Involved in a bus accident that took the lives of six people, David Gibson has been battling through PTSD for over three years. In an effort to better understand himself and to communicate with others, he turned to writing. His first book was The Other Side of Reason: A Journal on PTSD. This column continues that text.


[Our humanity, our stories]
We’re all stories.
Stories remind us who we are, show us where we have come from,
Give hope for where we are going.
As we tell stories and hear stories, we nurture our well-being.
And after you read a story just knowing you can hold it,
You can be in that space of the story.
And it can hold you in its space.
And you don’t have to explain it.
You don’t have to paraphrase it.
You just hold it, and it allows you to see differently.

____________________________

Behind the front of body-armor, the traumatic process is played out as a relational disconnection, the deepest terror for a survivor.

A definition of terror is ‘an experience for which there are no words’.  In my own words, I experienced the scattering of my spirit away from my body leaving my soul disembodied and without a home. This can be experienced as an extraordinary visual affect as one’s spirit can be seen darting as light over distant hills, and our self-being too threatening a place for our spirit to inhabit.

The shame of not being able to find words is itself shaming. After a traumatic event everyone is lovingly concerned and curious to know more. In the absence of contact with words, the spaces between these lines are more useful than the words themselves.

In our relationships there’s a screaming silence of shame. Suppressed terror and creativity are compressed together and then de-pressed; embodied as with grief in the entry and exit wounds of the body. Hope fades of being seen and understood.

Even months and years later after the shock has receded, memory is of the much longed-for, shared, remembered, lovely innocent experiences of life so suddenly and mysteriously severed.

Maya Angelou writes in I Know Why the Caged Bird Sings “There is no greater agony then bearing an untold story inside of you”. Stories are the heart of who we are as human beings. Stories allow us to construct meaning and make sense of our lives. Stories hold a code that can unlock our personal and our collective self-determination.

I have always felt drawn to the spirited, the people who blaze trails and forge new pathways towards self-determination. I am drawn to their stories like a moth to the flame. Stories hold the power to transport us to another time and space. They offer new ways of understanding the world and help us to imagine our place in it. If our very existence can be an act of defiance or indeed love, I often wonder if the sharing of our stories can somehow set us free?

I have been on a personal quest for reconciliation and meaning since the accident four years ago – always searching and always asking why. I have searched for resilience in many places from mindfulness to intensive psychotherapy. Sometimes we look outside for what really lives inside of us. If we are lucky we will find cues and clues along the way that eventually lead us home and where we started from in the first place. Reading, listening, writing and sharing stories helped me to understand my own search for meaning and began my journey toward reconciliation and sense of identity.
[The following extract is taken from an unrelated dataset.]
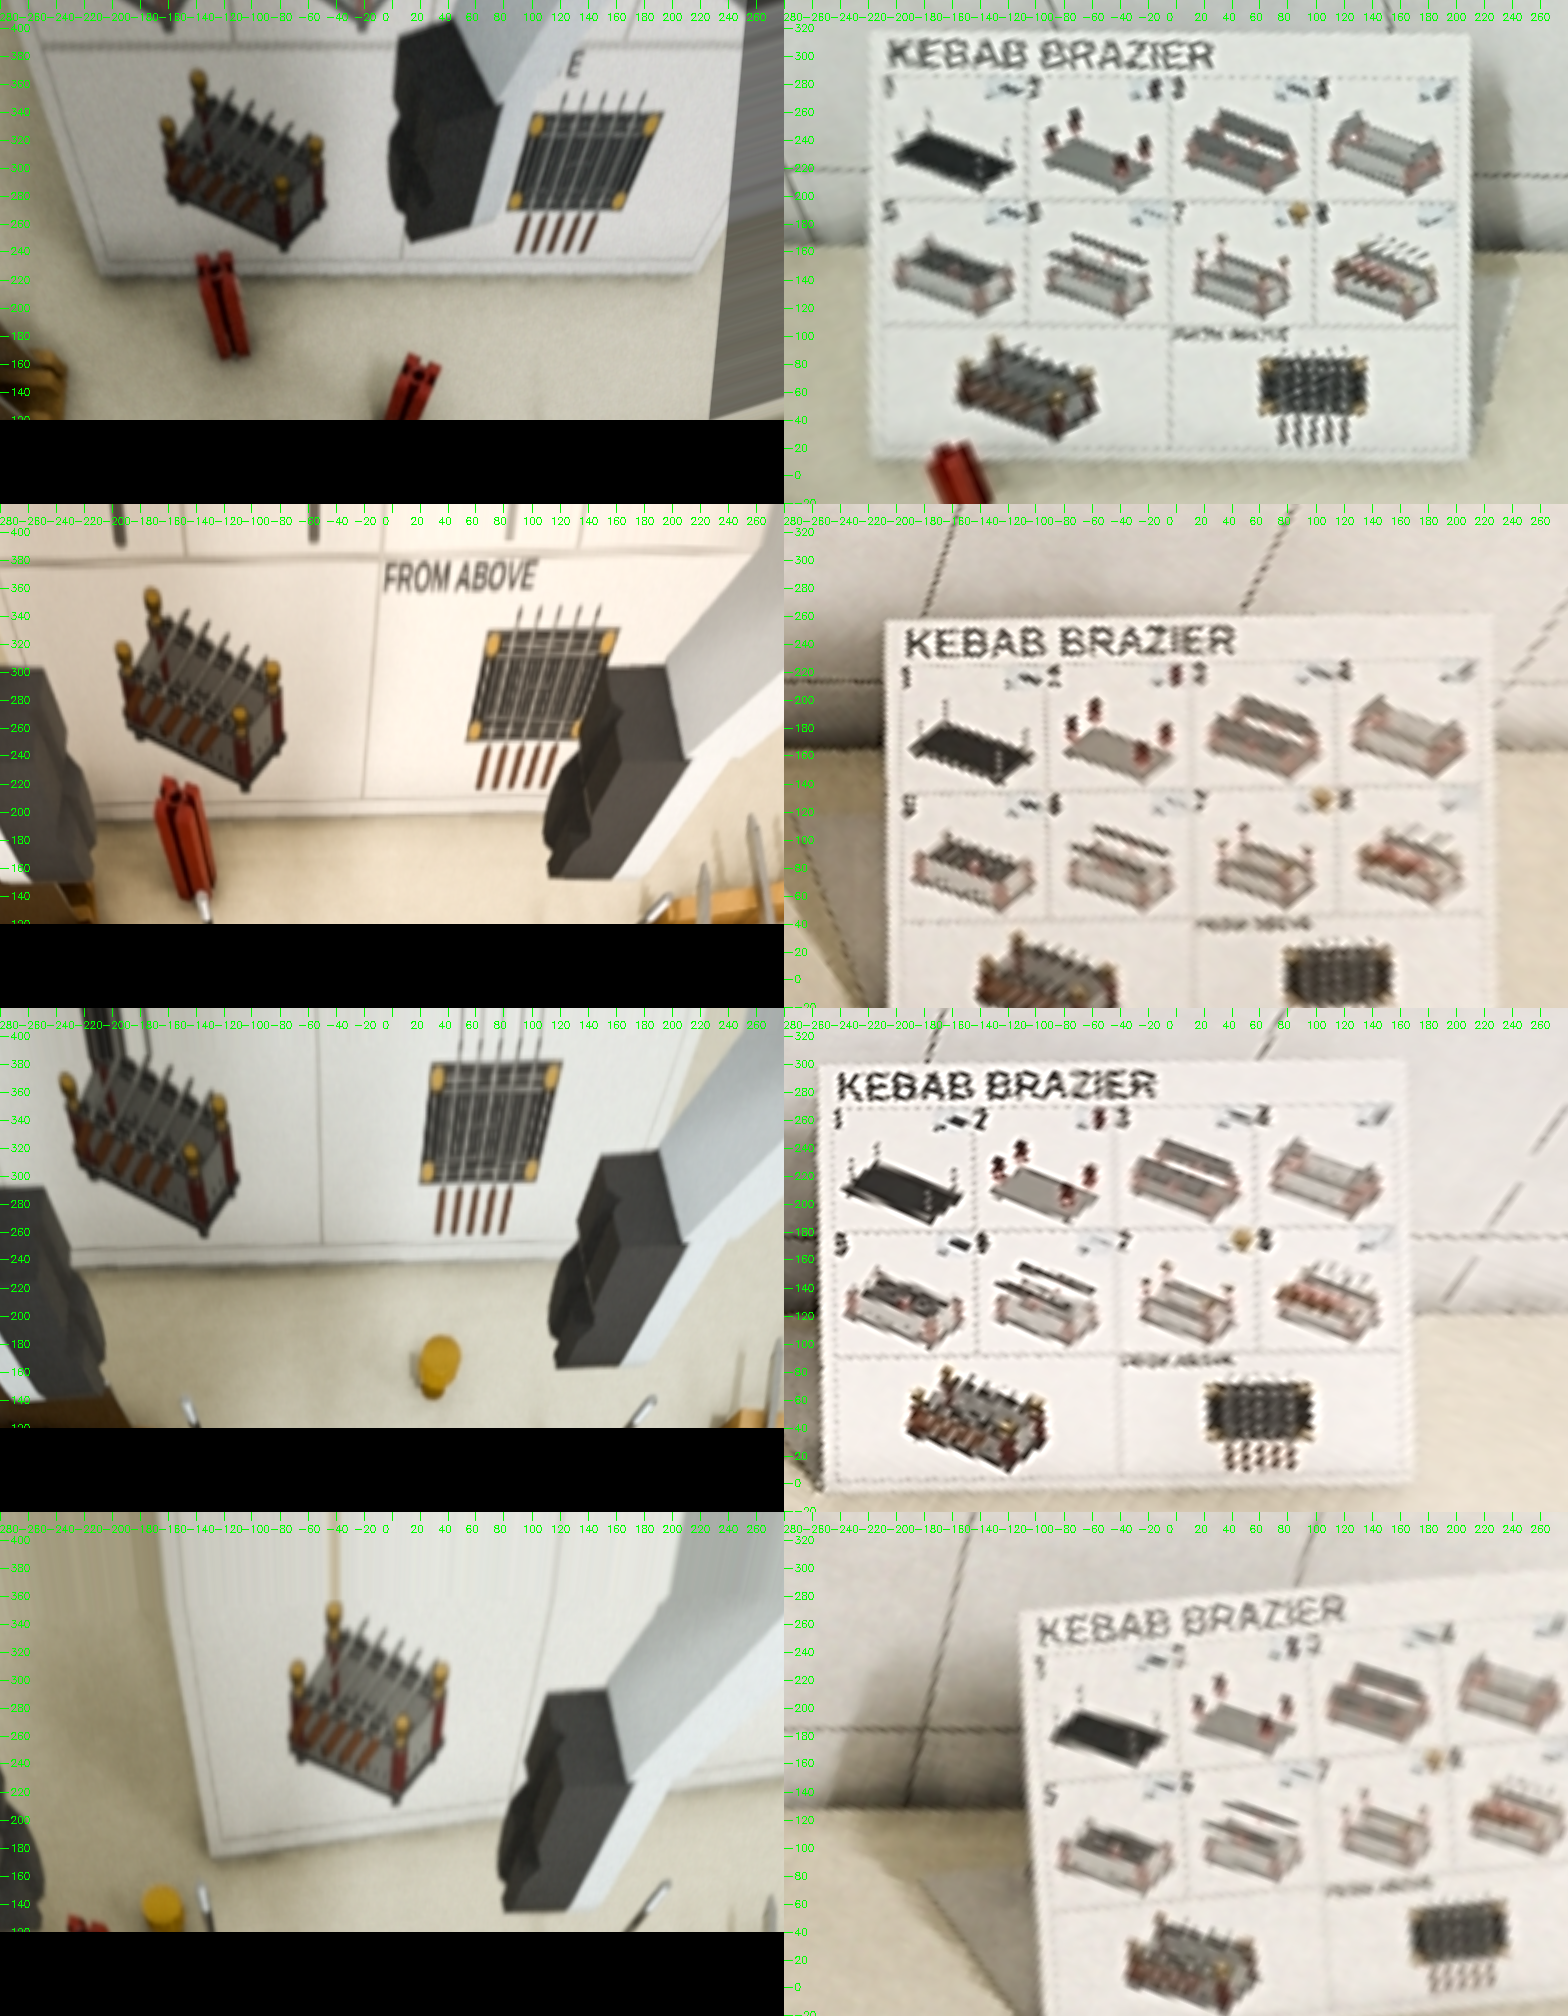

I am hopeful about creating and curating my lived experiences with trauma and will hopefully amplify the power of my stories to shape others lives.

The word curate comes from the Latin word cura meaning to take care of and to attend to souls. Over the past few years my curatorial dream has been to take people on a journey exploring meaning and the resilience of the human spirit.

I believe stories weave patterns that map out different constellations of human connection. Witnessing stories can rewire our thinking and encourage us to create new relationships with ourselves and with each other. We can feel new worlds emerging while simultaneously experiencing the world we hold close inside. We can choose which world we want to belong to and maybe dare to cross the threshold.

Meaning in life and resilience from life’s tragedies are burning issues on the world stage right now as we strive to understand the complexity of the times we live in. Our individual and collective wounds are exposed and the core human issues of cultural identity; gender, race and religion to name a few all vie for attention in the specter of populism, polarization and the rising power of a post –truth society.

So, what does the future hold for us? What is driving our human race? What does it really mean to be free? How do we make sense of everything? And what role does a story have to play in this great unfolding of our lives? Writer Neil Gaiman observes the “the gulf that exists between us as people is that when we look at each other we might see faces, skin color, gender, race, or attitudes, but we don’t see, we can’t see, the stories.”

In times like this we need stories that can be seen and heard, experienced and shared. We need stories that nourish us, connect us and transport us to new realms so that we can imagine what meaning and resilience feels like. Our human challenge is to fully participate in these new realms so that we can co-create a future at hand, and together.